576 So. 2d 1162, 1991 WL 34739
CourtLouisiana Court of Appeal
DecidedMarch 13, 1991
Docket89-956
StatusPublished
Cited by7 cases

This text of 576 So. 2d 1162 (Miller v. Everett) is published on Counsel Stack Legal Research, covering Louisiana Court of Appeal primary law. Counsel Stack provides free access to over 12 million legal documents including statutes, case law, regulations, and constitutions.

Bluebook
Miller v. Everett, 576 So. 2d 1162, 1991 WL 34739 (La. Ct. App. 1991).

Opinion

576 So.2d 1162 (1991)

Michael MILLER, et al., Plaintiffs-Appellants,
v.
David EVERETT, et al., Defendants-Appellees.

No. 89-956.

Court of Appeal of Louisiana, Third Circuit.

March 13, 1991.

Raul R. Bencomo, New Orleans, for plaintiffs/appellants.

Stafford, Stewart, Grove Stafford, Jr., Alexandria, for defendants/appellees.

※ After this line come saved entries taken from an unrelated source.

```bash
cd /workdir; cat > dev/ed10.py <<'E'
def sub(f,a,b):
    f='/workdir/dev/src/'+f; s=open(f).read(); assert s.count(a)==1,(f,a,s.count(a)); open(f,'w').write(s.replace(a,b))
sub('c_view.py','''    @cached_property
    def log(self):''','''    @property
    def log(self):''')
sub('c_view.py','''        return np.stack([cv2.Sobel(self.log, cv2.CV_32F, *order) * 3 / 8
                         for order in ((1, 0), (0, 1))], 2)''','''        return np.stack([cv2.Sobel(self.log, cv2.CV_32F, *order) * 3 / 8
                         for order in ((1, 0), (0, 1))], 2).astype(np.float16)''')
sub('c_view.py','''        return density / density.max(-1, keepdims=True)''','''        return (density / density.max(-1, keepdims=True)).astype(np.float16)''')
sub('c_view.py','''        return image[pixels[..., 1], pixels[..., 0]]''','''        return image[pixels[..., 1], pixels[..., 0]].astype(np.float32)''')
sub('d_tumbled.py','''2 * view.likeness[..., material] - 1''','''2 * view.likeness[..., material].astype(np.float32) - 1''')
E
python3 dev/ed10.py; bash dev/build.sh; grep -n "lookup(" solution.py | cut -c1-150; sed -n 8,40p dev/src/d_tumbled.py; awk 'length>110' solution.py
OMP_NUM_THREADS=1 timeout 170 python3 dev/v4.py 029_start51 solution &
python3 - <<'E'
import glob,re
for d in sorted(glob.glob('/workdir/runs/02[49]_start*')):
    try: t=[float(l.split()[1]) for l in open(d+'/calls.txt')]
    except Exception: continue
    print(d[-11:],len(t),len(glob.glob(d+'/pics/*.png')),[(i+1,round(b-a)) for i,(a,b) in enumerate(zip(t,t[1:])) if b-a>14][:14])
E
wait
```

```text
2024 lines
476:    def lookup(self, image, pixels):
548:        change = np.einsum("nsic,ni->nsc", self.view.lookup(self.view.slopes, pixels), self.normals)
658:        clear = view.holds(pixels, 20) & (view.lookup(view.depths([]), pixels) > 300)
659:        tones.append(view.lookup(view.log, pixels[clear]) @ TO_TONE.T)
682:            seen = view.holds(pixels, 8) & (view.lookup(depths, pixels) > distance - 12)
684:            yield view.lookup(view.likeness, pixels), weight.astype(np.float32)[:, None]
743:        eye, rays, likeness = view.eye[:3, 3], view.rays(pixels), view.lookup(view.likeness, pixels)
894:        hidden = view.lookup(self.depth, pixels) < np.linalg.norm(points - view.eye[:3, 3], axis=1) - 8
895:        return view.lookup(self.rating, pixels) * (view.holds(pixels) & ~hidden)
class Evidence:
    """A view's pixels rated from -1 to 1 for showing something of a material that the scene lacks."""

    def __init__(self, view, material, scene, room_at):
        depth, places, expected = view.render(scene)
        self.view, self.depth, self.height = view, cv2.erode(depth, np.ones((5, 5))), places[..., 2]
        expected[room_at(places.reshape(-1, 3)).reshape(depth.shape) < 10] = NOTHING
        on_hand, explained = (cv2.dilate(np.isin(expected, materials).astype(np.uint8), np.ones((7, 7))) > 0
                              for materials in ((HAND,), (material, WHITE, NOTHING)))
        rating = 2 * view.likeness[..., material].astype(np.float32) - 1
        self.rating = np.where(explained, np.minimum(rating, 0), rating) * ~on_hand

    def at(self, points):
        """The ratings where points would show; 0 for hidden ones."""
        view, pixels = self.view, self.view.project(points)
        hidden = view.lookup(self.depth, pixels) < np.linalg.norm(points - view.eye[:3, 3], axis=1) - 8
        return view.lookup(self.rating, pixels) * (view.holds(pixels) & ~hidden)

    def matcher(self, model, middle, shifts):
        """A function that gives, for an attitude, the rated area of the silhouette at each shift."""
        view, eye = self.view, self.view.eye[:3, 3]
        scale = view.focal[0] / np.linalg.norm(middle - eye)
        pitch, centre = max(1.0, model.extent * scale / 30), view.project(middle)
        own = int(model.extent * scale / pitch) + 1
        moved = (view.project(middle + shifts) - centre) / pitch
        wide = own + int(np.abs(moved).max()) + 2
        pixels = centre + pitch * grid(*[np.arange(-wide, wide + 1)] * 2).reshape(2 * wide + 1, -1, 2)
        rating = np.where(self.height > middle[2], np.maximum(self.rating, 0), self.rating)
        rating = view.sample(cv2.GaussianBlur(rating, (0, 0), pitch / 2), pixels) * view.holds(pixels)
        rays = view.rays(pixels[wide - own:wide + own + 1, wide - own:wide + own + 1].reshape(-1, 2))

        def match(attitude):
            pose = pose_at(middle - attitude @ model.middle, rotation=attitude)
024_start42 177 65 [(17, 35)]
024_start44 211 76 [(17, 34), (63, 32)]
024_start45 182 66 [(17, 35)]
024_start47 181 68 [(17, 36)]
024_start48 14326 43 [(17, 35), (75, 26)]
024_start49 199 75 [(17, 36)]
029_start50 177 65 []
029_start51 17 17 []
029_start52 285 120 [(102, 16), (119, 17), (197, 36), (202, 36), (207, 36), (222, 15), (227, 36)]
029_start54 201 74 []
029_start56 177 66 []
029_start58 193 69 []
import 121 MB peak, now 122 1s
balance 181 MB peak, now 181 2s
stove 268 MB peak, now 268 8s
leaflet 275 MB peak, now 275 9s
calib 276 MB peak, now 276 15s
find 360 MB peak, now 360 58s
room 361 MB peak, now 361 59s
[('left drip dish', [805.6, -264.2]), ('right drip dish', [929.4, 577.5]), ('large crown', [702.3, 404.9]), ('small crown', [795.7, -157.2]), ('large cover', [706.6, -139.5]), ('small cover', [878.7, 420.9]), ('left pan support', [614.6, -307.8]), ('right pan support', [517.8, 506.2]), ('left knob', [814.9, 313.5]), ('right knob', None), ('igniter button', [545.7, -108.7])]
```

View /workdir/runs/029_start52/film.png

Before FORET, LABORDE and KNOLL, JJ.

KNOLL, Judge.

This appeal concerns whether the plaintiffs' pleadings state a cause of action against Buff Carlin, individually and as pastor of a church.

The parents of four minor children, individually and on behalf of their minor children, appeal the dismissal of their tort claim against Buff Carlin, the pastor of the Alpine Assembly of God Church, and his insurer, The Lutheran Benevolent Insurance Company.[1] The plaintiffs contend *1163 that Carlin breached a "counselor's duty to warn [them] of potential future criminal activity which could foreseeably be committed by the person [David Everett] being counseled", and negligently failing "to warn the authorities of this potential criminal activity."

The trial court dismissed the plaintiffs' petition on a peremptory exception of no cause of action. On appeal, plaintiffs contend that the trial court erred: (1) in sustaining defendants' exception of no cause of action; and, (2) in failing to allow plaintiffs an opportunity to amend their petition to remove the grounds of defendants' exception of no cause of action.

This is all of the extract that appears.